Alpha-Fetoprotein-Producing Lung Hepatoid Adenocarcinoma with Brain Metastasis Treated with S-1.

Lung hepatoid adenocarcinoma (HAC) is a rare primary lung carcinoma pathologically characterized by hepatocellular carcinoma-like tumor cells, the majority of which produce alpha-fetoprotein (AFP). The clinical prognosis of lung HAC is generally poor, and effective therapeutic regimens for inoperable or recurrent cases have not been established. Here, we report a case of AFP-producing lung HAC with brain metastasis with long-term disease control, treated with the 5-fluorouracil-derived regimen S-1. The patient was a 66-year-old male admitted to the hospital with alexia. Chest X-ray revealed a massive tumor in the left upper lobe, and a head CT scan revealed a metastasis in the left parietal lobe. The laboratory data showed a remarkably elevated AFP level (97,561 ng/mL). Pathological assessment of the resected brain tumor revealed HAC, which was compatible with the lung biopsies.
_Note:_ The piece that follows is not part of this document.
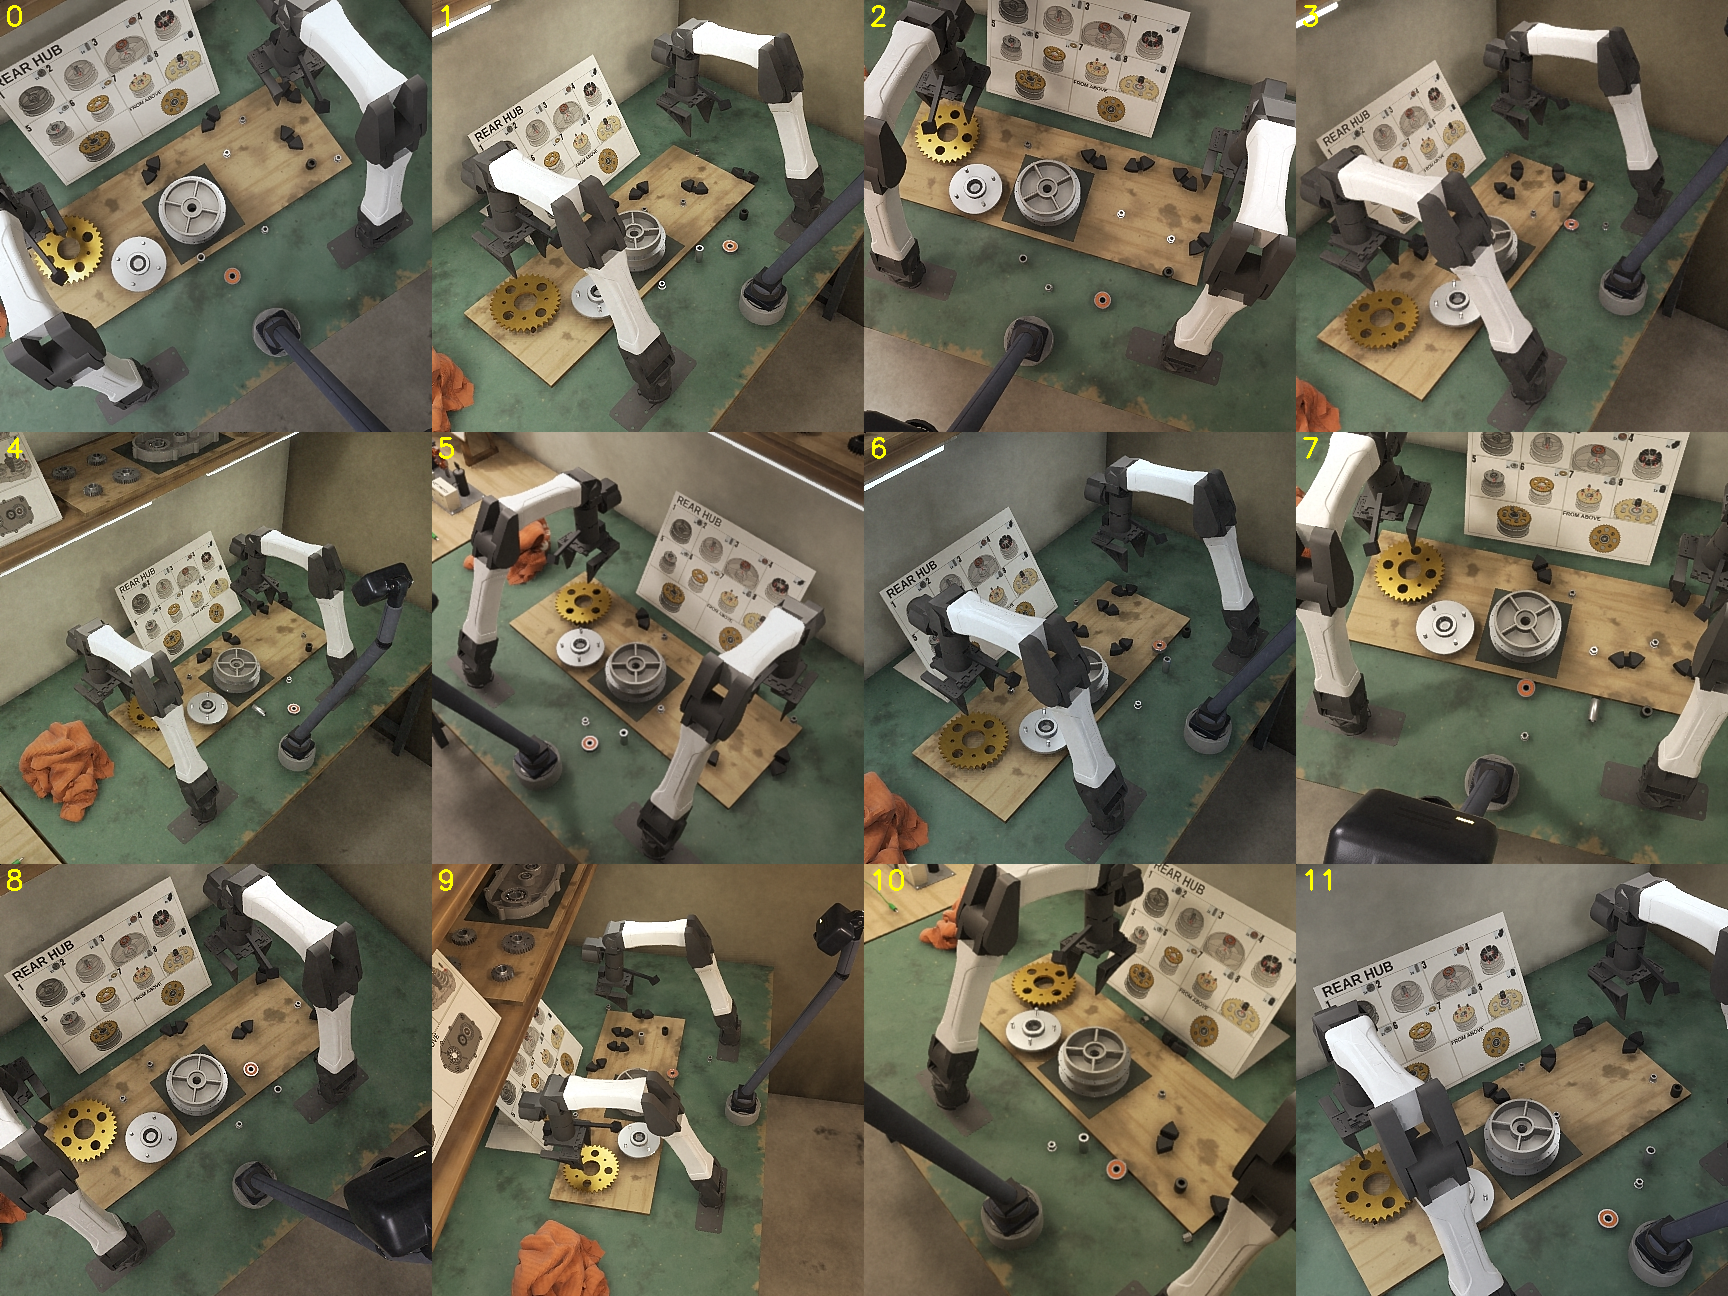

Together with the absence of other metastatic lesions, a final diagnosis of primary lung HAC, stage IV T4N3M1b, was given. The patient first underwent non-small cell lung cancer chemotherapy regimens (carboplatin and paclitaxel as the first line, and pemetrexed as the second line), but had clinical progression. After third-line oral S-1 (tegafur/gimeracil/oteracil) administration, the serum AFP level significantly dropped and the patient achieved long-term disease control without relapse, surviving more than 19 months after disease presentation. The autopsy result was consistent with the diagnosis of primary lung HAC, and immunohistochemical staining was AFP+, glypican 3+, and spalt-like transcription factor 4+. Here, we report the case of a rare primary lung HAC with apparent disease control on S-1 therapy, together with a literature review.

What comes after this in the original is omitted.